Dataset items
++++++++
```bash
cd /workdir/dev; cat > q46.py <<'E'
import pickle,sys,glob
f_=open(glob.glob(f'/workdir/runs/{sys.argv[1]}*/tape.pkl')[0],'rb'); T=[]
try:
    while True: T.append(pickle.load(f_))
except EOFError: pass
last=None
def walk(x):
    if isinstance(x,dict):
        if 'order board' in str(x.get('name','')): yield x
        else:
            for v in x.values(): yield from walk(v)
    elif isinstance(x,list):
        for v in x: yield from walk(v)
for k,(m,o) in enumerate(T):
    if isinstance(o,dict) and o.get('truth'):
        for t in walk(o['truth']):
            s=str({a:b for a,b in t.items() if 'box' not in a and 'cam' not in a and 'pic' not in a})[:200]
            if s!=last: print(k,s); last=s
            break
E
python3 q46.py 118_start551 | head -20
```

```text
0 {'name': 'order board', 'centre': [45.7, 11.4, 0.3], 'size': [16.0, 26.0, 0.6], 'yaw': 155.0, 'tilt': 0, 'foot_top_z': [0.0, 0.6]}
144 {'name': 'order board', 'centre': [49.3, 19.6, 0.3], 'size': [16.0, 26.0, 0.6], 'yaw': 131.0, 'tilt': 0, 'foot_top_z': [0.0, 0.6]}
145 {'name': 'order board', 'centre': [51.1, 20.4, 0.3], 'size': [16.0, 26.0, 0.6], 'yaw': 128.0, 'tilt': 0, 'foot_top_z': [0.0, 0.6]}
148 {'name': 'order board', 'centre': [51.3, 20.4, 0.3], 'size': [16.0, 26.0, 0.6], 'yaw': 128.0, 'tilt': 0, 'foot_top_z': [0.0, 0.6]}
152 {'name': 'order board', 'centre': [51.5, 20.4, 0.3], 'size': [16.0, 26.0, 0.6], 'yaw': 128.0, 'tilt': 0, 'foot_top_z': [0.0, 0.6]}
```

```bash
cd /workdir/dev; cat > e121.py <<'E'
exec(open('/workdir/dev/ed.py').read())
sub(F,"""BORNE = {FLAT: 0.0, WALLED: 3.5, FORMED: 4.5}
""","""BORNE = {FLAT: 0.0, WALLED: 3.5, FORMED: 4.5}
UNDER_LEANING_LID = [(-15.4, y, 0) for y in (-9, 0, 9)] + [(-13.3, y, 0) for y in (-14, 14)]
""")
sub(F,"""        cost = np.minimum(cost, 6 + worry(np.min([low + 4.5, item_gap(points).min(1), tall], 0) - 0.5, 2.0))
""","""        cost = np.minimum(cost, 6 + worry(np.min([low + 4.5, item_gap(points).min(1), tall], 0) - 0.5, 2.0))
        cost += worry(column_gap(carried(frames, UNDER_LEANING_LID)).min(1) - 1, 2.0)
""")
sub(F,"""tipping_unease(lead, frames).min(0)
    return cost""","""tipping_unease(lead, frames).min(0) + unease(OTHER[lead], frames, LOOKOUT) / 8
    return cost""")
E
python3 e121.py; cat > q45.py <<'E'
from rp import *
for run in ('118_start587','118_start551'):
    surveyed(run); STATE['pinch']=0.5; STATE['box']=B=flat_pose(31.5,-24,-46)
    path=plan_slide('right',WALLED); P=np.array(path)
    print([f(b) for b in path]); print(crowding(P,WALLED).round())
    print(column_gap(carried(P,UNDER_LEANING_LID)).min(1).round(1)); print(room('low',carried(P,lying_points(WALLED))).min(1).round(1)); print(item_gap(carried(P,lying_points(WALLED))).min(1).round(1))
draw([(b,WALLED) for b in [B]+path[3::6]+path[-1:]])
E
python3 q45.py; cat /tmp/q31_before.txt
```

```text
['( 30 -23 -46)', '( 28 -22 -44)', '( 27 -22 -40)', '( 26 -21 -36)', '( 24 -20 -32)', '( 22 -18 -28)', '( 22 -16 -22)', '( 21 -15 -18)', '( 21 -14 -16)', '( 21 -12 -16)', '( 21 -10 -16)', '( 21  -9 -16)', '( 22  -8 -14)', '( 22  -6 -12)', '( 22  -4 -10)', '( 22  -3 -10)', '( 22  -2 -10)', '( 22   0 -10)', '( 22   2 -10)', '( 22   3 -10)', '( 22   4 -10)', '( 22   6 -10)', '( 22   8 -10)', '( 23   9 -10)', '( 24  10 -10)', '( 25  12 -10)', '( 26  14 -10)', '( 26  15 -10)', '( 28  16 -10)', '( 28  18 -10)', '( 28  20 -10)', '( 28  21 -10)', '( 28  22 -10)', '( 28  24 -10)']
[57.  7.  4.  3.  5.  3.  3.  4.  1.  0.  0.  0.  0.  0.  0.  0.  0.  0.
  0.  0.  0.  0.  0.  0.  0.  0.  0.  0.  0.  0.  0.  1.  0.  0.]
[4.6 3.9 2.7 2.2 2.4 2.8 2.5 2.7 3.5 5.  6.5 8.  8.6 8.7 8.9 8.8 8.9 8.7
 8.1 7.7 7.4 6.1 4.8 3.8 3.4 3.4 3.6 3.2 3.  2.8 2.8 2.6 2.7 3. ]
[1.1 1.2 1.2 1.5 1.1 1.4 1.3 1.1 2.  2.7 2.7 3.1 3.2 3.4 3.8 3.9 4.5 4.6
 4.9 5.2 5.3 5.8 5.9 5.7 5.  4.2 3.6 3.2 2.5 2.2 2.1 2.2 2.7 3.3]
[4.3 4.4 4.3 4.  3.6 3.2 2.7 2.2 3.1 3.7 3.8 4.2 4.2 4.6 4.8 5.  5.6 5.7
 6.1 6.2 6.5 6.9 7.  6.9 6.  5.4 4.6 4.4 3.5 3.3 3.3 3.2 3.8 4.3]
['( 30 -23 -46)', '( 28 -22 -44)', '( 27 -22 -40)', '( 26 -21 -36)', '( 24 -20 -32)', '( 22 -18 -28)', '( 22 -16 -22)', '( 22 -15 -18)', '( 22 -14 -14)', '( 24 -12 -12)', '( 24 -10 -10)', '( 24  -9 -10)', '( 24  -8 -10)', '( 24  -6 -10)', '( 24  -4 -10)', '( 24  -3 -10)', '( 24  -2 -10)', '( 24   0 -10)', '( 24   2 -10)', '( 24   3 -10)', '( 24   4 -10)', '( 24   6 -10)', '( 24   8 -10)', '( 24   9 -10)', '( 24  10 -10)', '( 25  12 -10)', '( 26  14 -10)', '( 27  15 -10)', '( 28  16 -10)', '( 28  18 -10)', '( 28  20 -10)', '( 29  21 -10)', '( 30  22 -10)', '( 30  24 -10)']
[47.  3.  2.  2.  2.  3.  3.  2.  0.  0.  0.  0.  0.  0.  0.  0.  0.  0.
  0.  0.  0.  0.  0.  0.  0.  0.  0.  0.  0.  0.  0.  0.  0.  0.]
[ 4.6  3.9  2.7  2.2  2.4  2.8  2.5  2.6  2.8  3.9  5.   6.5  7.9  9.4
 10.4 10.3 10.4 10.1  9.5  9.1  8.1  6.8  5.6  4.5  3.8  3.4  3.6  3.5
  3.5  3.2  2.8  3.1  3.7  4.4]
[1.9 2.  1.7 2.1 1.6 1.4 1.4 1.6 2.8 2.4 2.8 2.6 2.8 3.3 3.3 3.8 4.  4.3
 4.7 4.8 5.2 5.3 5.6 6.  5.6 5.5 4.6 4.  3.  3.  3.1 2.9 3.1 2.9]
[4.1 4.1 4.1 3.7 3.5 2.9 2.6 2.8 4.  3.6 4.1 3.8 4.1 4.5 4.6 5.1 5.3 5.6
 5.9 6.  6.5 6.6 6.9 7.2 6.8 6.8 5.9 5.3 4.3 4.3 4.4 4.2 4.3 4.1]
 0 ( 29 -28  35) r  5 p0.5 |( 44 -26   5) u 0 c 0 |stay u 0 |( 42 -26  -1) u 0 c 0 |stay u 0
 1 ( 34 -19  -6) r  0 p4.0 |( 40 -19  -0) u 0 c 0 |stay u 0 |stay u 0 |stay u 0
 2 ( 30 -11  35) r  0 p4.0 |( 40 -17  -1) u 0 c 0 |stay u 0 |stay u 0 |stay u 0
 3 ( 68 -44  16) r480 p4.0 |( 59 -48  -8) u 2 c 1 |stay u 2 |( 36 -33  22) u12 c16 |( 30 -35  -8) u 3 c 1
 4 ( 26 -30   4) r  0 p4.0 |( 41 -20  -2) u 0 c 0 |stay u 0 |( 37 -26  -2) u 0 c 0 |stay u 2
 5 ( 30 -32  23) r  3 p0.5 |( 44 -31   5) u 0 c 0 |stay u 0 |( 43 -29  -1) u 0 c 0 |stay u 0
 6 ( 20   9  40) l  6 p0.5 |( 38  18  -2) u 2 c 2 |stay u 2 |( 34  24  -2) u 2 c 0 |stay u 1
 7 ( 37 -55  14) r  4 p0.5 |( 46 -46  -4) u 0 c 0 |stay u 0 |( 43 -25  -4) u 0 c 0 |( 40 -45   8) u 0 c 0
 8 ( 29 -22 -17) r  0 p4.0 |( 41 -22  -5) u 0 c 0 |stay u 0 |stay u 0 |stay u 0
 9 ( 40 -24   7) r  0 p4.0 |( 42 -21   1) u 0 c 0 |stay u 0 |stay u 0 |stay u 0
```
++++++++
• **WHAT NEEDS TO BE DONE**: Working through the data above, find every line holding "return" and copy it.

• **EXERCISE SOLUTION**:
    return cost""","""tipping_unease(lead, frames).min(0) + unease(OTHER[lead], frames, LOOKOUT) / 8
    return cost""")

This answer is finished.